慢性腰痛の患者さんは座りっぱなしの日常、重いものを持つ、不慣れな姿勢での作業などが多く、毎日の生活が不活動、繰り返し動作、自己効力感の低さが根底にあります。
運動療法で得られるのは日ごろ使いにくい筋肉を動かすことで、多裂筋など腰部の筋にかかる代償動作による負担を軽減させることです。
特に臀部の筋は股関節の運動の主軸を担っているため、体の土台として筋力がある方が姿勢の変換がスムーズになります。
また、バランスの訓練や協調性エクササイズを加えることで姿勢コントロールがしやすくなります。
そこに加えて、運動習慣は活動量を増やすことが目的となります。現代の活動量を考えると歩数で+1500歩と言われていますが、コロナ禍では+2500歩に増えています。
歩くこと自体が減り、運動機会が減っている日常生活では家事くらいしか活動することがありません。
動画配信サービスなどで個人的にエクササイズをしている人もいます。

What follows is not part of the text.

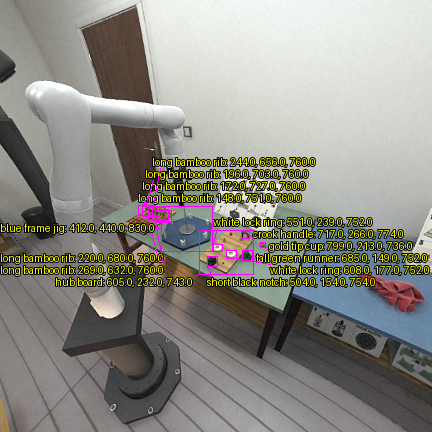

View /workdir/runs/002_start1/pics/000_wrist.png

これはやらないよりはもちろんいいことです。
運動習慣の大事なポイントは
・継続できること
・効果を実感できること
・ながらやすきまでできること
など時間や対価がかからないようにすることです。
毎日、ご飯を食べたり、歯を磨くように「動く」ということが日常の中にある状態が必要です。
運動療法と運動習慣は車の両輪のようなものですので、慢性腰痛の方にはどちらも必要なことです。
運動に対する物語を共有する
ここまでに書いたことは運動が必要だということ、強負荷の方が効果はあるということなどです。
しかし、実際の臨床の場ではこのような理屈が通用しない場合がほとんどです。
前述したとおり、慢性腰痛患者さんは運動に対して様々な抵抗を持っている人が多く、日常生活でも動くことが少ない暮らしをしています。
また、「治る」=「痛みの程度が我慢できる」という認識の人も多くいるため、継続した管理や習慣化を求めていない人もいます。
これはなぜかというと、人は自分の物語を優先する脳の仕組みに基づいているからです。
痛みが改善するといういくつかの選択肢がある中で、もし仮に苦労や苦痛が少ないものがあれば一時的にでもそれを採用すると思いませんか?
小さな積み重ねの体験の方が身につくのは分かっていますが、劇的な体験の方がインパクトが強いためにそちらを優先してしまいます。
しかし、二度目三度目が同じ体験であるか分からないのですが、そういう体験繰り返すことを信じています。
運動療法が定着しにくい課題はこのようなインパクトが少ないからかもしれません。
私たちはこのようなインパクトよりも、評価と確実性で患者さんに信頼を得られるようにすることが唯一の道だと考えています。